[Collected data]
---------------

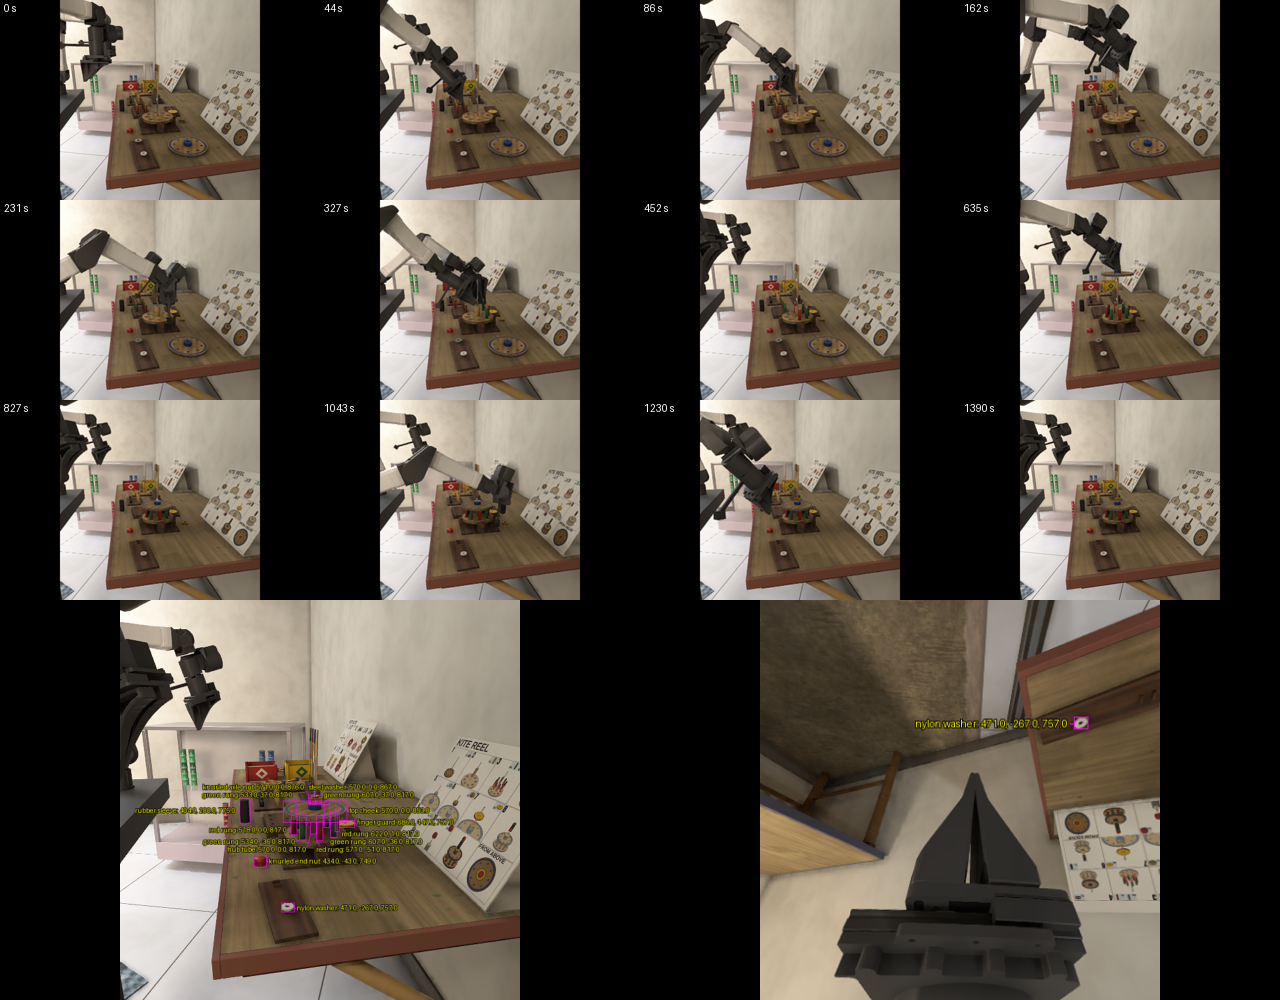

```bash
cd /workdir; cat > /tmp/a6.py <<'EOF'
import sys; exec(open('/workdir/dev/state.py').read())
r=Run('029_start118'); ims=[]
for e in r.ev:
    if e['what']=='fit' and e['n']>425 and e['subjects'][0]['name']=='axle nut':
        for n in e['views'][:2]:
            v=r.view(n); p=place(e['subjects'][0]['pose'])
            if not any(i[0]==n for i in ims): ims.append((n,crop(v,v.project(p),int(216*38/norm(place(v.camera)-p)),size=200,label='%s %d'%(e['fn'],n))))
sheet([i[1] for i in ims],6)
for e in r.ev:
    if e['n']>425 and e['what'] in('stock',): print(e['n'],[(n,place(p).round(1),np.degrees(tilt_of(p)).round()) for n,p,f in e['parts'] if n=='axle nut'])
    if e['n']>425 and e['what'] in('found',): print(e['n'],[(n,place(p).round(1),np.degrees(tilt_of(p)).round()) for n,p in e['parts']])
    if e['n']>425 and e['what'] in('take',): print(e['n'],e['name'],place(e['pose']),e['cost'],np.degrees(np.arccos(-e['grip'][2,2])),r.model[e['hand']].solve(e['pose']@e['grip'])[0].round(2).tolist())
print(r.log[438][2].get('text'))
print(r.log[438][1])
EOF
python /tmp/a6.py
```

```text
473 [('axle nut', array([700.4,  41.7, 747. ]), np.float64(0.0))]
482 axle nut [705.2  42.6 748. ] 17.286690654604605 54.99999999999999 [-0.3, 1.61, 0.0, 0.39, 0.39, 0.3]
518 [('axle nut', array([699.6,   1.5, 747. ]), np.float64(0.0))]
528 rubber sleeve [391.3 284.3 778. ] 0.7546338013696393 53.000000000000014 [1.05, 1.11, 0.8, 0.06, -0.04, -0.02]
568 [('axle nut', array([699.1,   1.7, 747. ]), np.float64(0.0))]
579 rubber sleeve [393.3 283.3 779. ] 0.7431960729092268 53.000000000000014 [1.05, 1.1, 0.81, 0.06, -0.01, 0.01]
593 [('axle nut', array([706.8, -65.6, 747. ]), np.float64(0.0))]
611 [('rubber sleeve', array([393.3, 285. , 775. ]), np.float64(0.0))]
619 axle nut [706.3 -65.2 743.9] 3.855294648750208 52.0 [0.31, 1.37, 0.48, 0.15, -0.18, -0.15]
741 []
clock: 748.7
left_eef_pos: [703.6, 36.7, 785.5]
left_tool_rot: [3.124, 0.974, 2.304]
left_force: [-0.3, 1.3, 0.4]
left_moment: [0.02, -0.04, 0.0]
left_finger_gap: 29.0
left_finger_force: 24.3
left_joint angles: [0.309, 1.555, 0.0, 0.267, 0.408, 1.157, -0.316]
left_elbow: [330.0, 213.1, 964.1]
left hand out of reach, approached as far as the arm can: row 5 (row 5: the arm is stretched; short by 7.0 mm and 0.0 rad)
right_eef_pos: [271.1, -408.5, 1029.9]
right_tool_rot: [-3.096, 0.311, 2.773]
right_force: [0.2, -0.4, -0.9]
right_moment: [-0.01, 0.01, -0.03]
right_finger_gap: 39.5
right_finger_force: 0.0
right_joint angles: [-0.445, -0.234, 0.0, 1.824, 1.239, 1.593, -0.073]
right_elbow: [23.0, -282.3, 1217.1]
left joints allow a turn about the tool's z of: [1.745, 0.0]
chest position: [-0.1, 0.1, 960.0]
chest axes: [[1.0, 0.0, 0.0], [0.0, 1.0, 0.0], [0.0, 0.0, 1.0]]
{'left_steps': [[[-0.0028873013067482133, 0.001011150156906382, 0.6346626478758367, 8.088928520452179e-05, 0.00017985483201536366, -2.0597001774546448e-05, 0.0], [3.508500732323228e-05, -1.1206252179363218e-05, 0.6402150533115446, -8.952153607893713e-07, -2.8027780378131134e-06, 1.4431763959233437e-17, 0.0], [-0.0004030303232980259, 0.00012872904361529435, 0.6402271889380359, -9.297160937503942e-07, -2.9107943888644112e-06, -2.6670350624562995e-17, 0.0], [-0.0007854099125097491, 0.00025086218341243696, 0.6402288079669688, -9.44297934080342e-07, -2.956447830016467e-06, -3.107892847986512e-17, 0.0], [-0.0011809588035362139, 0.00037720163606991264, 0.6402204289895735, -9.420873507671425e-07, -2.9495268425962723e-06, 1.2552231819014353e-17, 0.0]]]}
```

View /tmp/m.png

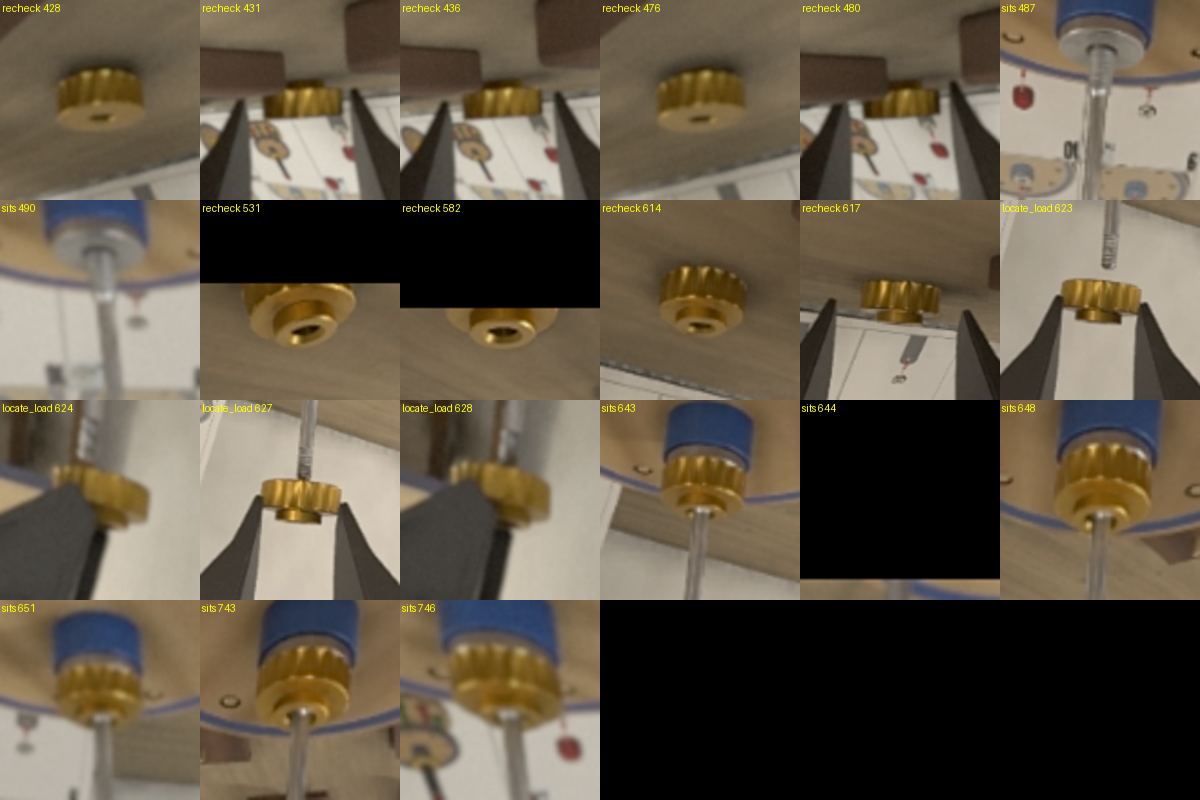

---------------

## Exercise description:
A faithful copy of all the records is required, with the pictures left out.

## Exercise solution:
```bash
cd /workdir; cat > /tmp/a6.py <<'EOF'
import sys; exec(open('/workdir/dev/state.py').read())
r=Run('029_start118'); ims=[]
for e in r.ev:
    if e['what']=='fit' and e['n']>425 and e['subjects'][0]['name']=='axle nut':
        for n in e['views'][:2]:
            v=r.view(n); p=place(e['subjects'][0]['pose'])
            if not any(i[0]==n for i in ims): ims.append((n,crop(v,v.project(p),int(216*38/norm(place(v.camera)-p)),size=200,label='%s %d'%(e['fn'],n))))
sheet([i[1] for i in ims],6)
for e in r.ev:
    if e['n']>425 and e['what'] in('stock',): print(e['n'],[(n,place(p).round(1),np.degrees(tilt_of(p)).round()) for n,p,f in e['parts'] if n=='axle nut'])
    if e['n']>425 and e['what'] in('found',): print(e['n'],[(n,place(p).round(1),np.degrees(tilt_of(p)).round()) for n,p in e['parts']])
    if e['n']>425 and e['what'] in('take',): print(e['n'],e['name'],place(e['pose']),e['cost'],np.degrees(np.arccos(-e['grip'][2,2])),r.model[e['hand']].solve(e['pose']@e['grip'])[0].round(2).tolist())
print(r.log[438][2].get('text'))
print(r.log[438][1])
EOF
python /tmp/a6.py
```

```text
473 [('axle nut', array([700.4,  41.7, 747. ]), np.float64(0.0))]
482 axle nut [705.2  42.6 748. ] 17.286690654604605 54.99999999999999 [-0.3, 1.61, 0.0, 0.39, 0.39, 0.3]
518 [('axle nut', array([699.6,   1.5, 747. ]), np.float64(0.0))]
528 rubber sleeve [391.3 284.3 778. ] 0.7546338013696393 53.000000000000014 [1.05, 1.11, 0.8, 0.06, -0.04, -0.02]
568 [('axle nut', array([699.1,   1.7, 747. ]), np.float64(0.0))]
579 rubber sleeve [393.3 283.3 779. ] 0.7431960729092268 53.000000000000014 [1.05, 1.1, 0.81, 0.06, -0.01, 0.01]
593 [('axle nut', array([706.8, -65.6, 747. ]), np.float64(0.0))]
611 [('rubber sleeve', array([393.3, 285. , 775. ]), np.float64(0.0))]
619 axle nut [706.3 -65.2 743.9] 3.855294648750208 52.0 [0.31, 1.37, 0.48, 0.15, -0.18, -0.15]
741 []
clock: 748.7
left_eef_pos: [703.6, 36.7, 785.5]
left_tool_rot: [3.124, 0.974, 2.304]
left_force: [-0.3, 1.3, 0.4]
left_moment: [0.02, -0.04, 0.0]
left_finger_gap: 29.0
left_finger_force: 24.3
left_joint angles: [0.309, 1.555, 0.0, 0.267, 0.408, 1.157, -0.316]
left_elbow: [330.0, 213.1, 964.1]
left hand out of reach, approached as far as the arm can: row 5 (row 5: the arm is stretched; short by 7.0 mm and 0.0 rad)
right_eef_pos: [271.1, -408.5, 1029.9]
right_tool_rot: [-3.096, 0.311, 2.773]
right_force: [0.2, -0.4, -0.9]
right_moment: [-0.01, 0.01, -0.03]
right_finger_gap: 39.5
right_finger_force: 0.0
right_joint angles: [-0.445, -0.234, 0.0, 1.824, 1.239, 1.593, -0.073]
right_elbow: [23.0, -282.3, 1217.1]
left joints allow a turn about the tool's z of: [1.745, 0.0]
chest position: [-0.1, 0.1, 960.0]
chest axes: [[1.0, 0.0, 0.0], [0.0, 1.0, 0.0], [0.0, 0.0, 1.0]]
{'left_steps': [[[-0.0028873013067482133, 0.001011150156906382, 0.6346626478758367, 8.088928520452179e-05, 0.00017985483201536366, -2.0597001774546448e-05, 0.0], [3.508500732323228e-05, -1.1206252179363218e-05, 0.6402150533115446, -8.952153607893713e-07, -2.8027780378131134e-06, 1.4431763959233437e-17, 0.0], [-0.0004030303232980259, 0.00012872904361529435, 0.6402271889380359, -9.297160937503942e-07, -2.9107943888644112e-06, -2.6670350624562995e-17, 0.0], [-0.0007854099125097491, 0.00025086218341243696, 0.6402288079669688, -9.44297934080342e-07, -2.956447830016467e-06, -3.107892847986512e-17, 0.0], [-0.0011809588035362139, 0.00037720163606991264, 0.6402204289895735, -9.420873507671425e-07, -2.9495268425962723e-06, 1.2552231819014353e-17, 0.0]]]}
```

View /tmp/m.png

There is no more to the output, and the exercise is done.